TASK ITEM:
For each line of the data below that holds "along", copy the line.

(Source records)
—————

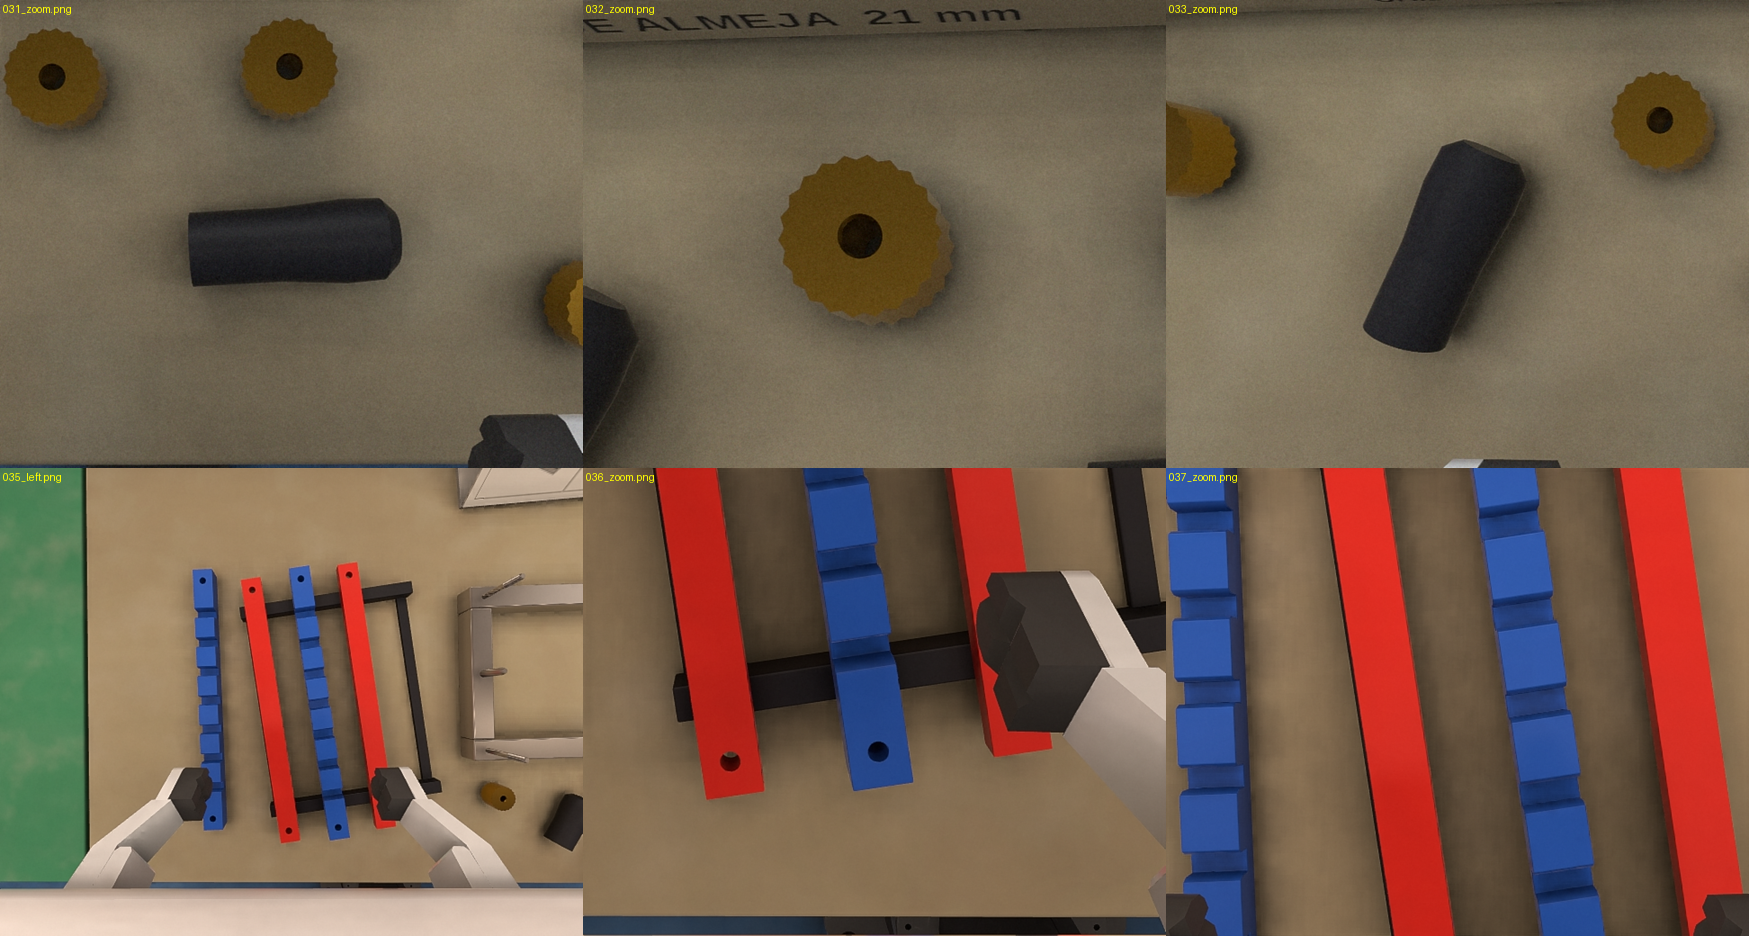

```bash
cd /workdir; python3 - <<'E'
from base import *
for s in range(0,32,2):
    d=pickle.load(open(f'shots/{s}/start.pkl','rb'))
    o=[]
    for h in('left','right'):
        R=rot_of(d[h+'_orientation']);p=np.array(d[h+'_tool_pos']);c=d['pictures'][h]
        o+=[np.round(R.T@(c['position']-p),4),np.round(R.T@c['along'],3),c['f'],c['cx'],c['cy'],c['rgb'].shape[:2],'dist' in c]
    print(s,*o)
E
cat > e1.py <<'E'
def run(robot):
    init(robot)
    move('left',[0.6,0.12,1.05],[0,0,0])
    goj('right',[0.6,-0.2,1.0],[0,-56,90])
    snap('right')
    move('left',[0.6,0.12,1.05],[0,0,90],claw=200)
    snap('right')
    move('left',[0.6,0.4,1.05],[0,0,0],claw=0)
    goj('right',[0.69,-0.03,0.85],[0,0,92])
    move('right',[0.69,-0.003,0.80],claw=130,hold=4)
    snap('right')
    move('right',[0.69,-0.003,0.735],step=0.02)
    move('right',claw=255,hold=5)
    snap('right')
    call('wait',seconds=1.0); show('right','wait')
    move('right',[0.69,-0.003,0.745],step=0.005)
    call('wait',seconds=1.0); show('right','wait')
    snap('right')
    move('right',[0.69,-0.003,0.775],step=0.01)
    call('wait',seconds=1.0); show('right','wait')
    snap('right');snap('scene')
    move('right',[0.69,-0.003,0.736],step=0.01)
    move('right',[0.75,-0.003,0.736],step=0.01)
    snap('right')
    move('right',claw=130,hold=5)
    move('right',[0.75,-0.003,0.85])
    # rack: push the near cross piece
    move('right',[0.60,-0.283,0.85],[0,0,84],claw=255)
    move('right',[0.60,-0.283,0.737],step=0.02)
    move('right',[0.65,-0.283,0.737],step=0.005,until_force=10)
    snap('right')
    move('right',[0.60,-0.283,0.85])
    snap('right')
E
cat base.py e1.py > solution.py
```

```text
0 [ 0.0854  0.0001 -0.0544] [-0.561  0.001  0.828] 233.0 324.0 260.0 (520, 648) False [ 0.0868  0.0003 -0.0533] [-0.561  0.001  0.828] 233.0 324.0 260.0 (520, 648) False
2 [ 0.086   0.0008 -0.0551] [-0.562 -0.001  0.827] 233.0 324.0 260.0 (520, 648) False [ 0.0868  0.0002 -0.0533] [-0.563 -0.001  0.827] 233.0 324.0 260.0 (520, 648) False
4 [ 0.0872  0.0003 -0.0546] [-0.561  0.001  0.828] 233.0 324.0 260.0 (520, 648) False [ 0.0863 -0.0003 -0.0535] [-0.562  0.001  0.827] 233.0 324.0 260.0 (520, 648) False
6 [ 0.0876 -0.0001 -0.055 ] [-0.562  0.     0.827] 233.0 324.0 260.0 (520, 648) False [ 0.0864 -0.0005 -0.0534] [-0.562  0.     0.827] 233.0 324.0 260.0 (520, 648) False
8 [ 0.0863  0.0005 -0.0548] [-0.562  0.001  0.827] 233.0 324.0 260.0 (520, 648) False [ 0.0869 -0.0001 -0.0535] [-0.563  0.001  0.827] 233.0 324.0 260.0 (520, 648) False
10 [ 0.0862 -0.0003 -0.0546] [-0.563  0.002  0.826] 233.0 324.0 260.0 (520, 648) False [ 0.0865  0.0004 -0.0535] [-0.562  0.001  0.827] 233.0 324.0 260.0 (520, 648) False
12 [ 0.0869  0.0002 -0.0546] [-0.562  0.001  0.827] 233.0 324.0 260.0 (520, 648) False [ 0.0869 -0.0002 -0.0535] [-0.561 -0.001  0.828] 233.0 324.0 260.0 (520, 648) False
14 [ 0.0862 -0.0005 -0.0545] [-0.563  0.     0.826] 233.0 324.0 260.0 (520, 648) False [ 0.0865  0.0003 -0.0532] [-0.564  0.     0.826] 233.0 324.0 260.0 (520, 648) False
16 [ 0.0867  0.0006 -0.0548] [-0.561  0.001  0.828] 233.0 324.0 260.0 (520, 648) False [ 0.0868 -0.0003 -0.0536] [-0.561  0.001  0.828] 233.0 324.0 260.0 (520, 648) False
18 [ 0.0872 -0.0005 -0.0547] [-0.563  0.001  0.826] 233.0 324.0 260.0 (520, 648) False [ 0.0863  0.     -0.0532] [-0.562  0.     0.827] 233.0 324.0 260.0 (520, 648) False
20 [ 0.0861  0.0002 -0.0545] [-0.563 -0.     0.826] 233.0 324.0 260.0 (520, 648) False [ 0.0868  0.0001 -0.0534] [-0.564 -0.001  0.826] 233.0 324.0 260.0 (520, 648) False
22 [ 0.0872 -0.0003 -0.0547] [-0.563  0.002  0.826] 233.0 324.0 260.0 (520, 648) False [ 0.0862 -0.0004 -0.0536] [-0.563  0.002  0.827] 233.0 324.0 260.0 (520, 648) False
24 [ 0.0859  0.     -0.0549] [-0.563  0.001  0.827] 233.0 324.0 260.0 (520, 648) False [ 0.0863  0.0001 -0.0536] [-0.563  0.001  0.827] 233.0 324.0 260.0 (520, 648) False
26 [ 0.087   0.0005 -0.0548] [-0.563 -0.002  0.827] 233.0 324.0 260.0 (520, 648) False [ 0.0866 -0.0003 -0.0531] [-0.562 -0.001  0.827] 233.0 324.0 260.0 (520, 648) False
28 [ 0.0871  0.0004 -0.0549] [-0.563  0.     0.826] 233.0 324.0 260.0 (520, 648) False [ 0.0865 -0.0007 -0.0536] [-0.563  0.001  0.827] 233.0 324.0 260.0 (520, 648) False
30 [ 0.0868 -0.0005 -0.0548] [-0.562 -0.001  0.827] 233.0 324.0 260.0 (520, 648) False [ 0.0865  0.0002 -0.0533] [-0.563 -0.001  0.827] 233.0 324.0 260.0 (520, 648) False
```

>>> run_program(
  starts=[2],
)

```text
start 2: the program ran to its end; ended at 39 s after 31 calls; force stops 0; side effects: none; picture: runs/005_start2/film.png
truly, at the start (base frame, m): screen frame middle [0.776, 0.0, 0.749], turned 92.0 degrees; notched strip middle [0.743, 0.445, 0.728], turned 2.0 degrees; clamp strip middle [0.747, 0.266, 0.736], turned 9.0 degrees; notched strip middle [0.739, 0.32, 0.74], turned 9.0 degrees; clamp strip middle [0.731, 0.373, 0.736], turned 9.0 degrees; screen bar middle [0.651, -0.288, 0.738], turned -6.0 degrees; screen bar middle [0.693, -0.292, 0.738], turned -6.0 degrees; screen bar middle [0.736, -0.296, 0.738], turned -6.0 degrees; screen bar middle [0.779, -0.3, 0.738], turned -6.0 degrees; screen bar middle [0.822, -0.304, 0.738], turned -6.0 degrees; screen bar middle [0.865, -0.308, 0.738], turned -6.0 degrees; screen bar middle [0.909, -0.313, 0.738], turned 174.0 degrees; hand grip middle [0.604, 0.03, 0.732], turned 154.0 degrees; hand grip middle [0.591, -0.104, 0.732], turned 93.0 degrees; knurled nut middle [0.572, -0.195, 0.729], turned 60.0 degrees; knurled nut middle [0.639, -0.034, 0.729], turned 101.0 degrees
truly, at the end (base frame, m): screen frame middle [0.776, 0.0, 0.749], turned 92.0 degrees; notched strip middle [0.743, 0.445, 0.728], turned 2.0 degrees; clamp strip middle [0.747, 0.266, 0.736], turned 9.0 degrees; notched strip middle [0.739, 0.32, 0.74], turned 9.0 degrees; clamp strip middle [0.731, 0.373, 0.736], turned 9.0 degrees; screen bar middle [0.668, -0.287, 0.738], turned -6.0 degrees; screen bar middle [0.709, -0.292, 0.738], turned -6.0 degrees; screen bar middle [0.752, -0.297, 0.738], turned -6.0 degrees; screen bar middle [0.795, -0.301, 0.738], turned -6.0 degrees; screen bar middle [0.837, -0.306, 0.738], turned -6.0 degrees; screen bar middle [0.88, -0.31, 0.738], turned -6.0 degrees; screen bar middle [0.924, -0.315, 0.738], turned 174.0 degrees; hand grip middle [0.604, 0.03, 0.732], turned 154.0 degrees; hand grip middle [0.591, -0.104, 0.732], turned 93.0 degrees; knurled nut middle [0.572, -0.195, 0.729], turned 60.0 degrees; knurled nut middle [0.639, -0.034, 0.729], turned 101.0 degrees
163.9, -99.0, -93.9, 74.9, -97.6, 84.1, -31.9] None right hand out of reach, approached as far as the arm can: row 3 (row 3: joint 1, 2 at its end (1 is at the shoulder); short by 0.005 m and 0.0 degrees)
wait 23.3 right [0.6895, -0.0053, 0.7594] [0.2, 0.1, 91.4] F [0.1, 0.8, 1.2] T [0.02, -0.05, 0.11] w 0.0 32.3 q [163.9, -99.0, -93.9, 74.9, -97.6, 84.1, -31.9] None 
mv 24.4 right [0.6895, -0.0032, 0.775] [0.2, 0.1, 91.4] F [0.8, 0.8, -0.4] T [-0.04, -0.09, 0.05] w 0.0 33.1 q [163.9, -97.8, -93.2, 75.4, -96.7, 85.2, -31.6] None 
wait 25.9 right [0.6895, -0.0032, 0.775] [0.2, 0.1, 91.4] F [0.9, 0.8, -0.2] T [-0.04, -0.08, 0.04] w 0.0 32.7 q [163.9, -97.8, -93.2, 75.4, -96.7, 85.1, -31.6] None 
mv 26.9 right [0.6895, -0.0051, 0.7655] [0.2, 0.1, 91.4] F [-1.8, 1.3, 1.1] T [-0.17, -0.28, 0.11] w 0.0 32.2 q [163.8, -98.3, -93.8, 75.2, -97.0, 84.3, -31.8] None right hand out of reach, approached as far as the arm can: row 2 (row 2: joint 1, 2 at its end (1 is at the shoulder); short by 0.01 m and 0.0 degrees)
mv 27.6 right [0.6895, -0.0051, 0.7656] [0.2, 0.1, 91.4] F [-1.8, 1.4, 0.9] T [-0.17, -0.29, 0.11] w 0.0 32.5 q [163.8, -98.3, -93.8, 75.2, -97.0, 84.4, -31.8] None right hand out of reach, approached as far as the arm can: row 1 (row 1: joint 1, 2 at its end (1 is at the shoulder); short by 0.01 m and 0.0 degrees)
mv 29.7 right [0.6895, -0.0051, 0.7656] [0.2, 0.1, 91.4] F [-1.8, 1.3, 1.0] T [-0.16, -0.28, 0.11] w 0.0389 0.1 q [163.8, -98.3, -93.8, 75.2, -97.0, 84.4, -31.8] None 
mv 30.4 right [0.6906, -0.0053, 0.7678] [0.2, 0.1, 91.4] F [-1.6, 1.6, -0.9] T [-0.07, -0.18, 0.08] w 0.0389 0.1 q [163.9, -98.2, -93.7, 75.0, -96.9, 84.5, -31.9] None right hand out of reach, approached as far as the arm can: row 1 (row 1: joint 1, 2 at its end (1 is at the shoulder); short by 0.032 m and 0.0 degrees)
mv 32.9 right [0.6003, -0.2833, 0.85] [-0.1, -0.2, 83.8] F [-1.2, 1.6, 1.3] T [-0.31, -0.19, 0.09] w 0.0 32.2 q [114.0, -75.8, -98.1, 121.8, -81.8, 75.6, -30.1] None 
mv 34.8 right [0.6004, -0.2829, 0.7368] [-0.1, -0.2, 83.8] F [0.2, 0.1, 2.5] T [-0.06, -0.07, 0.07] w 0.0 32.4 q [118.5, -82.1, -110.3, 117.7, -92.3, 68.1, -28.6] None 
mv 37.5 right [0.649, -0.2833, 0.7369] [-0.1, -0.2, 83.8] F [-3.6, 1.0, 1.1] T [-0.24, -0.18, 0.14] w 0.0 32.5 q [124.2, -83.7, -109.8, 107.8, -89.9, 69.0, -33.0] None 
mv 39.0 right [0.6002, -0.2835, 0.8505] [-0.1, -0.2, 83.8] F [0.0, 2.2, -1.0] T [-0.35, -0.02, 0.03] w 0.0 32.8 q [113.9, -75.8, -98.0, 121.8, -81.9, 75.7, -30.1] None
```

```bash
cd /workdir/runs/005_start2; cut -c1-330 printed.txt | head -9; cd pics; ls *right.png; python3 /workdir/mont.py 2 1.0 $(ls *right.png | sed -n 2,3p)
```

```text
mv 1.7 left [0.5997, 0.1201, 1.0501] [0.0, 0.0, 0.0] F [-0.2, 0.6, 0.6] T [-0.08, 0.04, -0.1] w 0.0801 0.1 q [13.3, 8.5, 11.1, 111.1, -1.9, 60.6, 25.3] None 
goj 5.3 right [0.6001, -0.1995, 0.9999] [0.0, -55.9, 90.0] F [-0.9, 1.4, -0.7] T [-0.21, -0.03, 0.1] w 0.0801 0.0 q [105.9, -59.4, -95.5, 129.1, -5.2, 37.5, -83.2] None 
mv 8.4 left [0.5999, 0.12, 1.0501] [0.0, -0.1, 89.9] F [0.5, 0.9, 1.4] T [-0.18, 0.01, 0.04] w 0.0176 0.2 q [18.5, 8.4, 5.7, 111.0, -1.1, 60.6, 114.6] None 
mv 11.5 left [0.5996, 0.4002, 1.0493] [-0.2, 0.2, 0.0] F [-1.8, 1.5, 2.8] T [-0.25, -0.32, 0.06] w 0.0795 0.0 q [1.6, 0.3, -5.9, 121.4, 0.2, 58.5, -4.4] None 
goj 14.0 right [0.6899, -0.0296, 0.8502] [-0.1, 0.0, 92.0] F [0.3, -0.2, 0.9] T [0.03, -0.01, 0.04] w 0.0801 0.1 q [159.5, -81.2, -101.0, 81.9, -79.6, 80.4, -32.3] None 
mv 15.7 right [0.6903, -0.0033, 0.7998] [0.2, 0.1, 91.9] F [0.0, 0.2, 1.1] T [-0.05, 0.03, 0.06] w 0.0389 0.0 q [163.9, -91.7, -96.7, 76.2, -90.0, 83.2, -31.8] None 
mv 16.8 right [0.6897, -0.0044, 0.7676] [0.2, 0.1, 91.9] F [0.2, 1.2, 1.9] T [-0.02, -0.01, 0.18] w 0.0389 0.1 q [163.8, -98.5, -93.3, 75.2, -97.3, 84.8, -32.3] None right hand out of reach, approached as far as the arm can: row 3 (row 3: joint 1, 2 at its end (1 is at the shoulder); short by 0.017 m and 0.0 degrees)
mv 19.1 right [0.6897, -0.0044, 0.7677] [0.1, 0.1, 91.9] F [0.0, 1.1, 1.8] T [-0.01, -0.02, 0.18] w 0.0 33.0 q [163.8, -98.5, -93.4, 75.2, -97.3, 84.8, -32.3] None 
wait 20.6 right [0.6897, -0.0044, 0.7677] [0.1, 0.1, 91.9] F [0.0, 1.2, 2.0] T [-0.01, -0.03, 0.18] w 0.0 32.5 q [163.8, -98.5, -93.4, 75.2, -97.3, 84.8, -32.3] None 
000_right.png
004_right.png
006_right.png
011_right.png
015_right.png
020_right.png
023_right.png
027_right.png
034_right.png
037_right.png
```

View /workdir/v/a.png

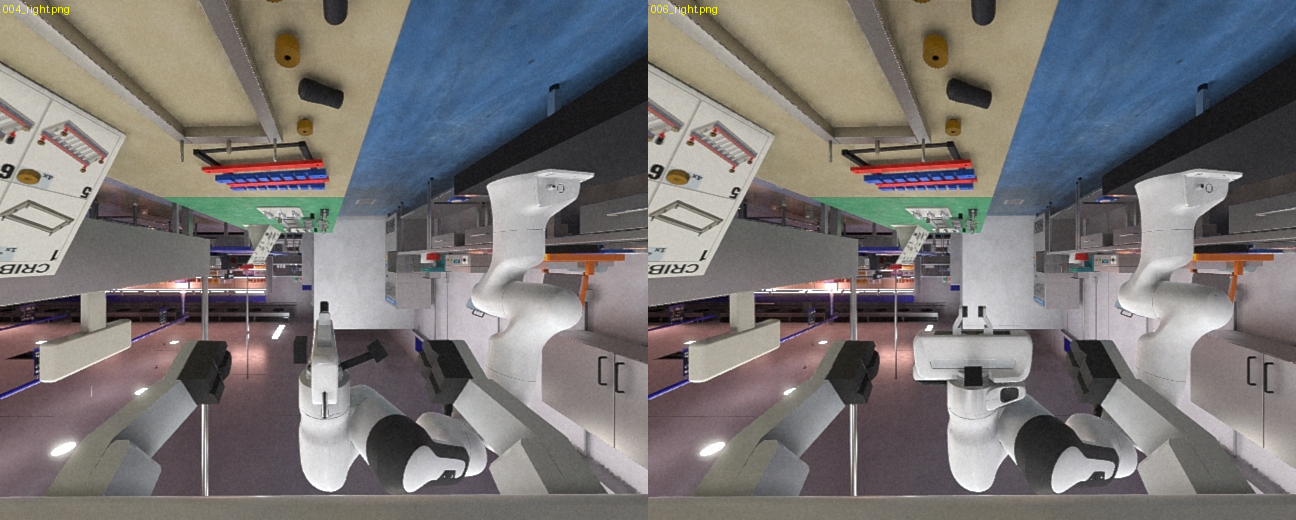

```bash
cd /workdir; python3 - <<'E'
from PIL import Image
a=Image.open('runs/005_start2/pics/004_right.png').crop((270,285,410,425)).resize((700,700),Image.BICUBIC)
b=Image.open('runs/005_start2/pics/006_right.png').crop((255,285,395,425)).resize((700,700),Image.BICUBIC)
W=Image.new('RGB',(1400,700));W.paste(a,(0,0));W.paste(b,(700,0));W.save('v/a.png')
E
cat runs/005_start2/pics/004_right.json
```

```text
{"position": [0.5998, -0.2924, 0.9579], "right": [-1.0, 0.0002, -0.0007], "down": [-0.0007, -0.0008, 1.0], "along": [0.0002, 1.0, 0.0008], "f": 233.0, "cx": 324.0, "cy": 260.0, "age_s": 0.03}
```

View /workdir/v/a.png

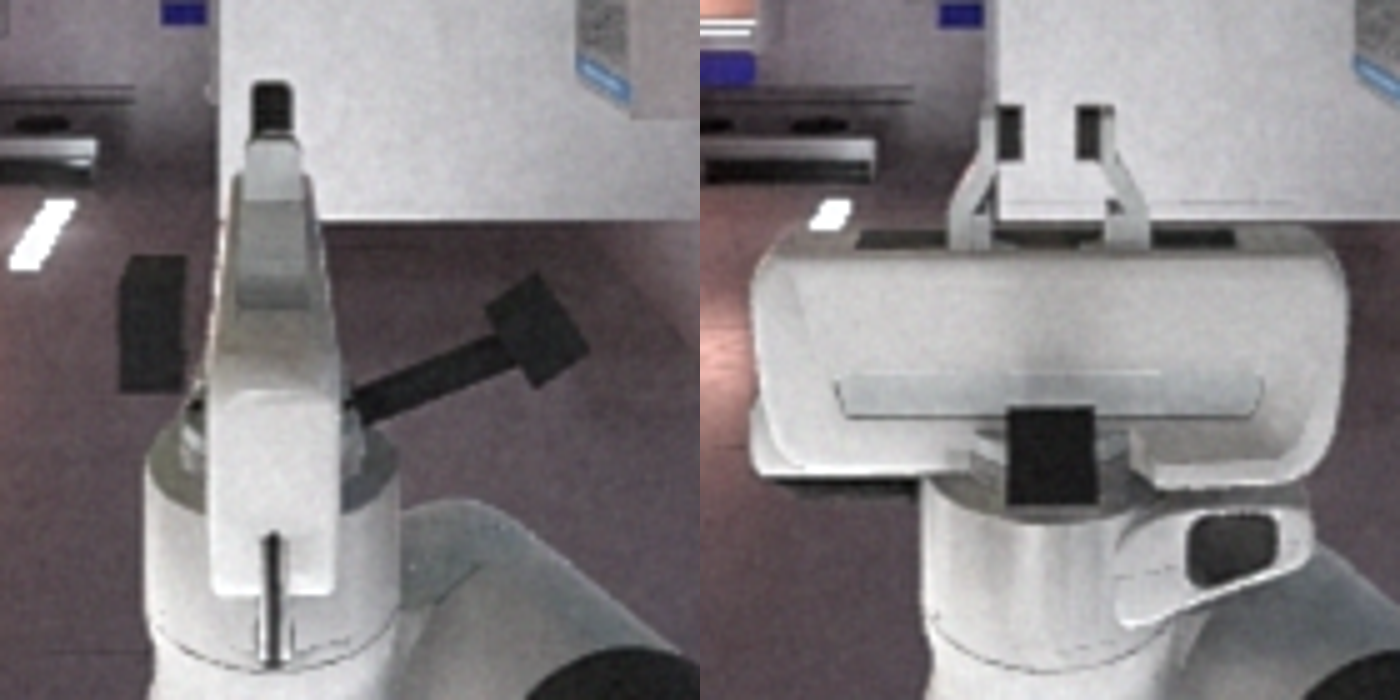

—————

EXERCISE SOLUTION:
        o+=[np.round(R.T@(c['position']-p),4),np.round(R.T@c['along'],3),c['f'],c['cx'],c['cy'],c['rgb'].shape[:2],'dist' in c]
{"position": [0.5998, -0.2924, 0.9579], "right": [-1.0, 0.0002, -0.0007], "down": [-0.0007, -0.0008, 1.0], "along": [0.0002, 1.0, 0.0008], "f": 233.0, "cx": 324.0, "cy": 260.0, "age_s": 0.03}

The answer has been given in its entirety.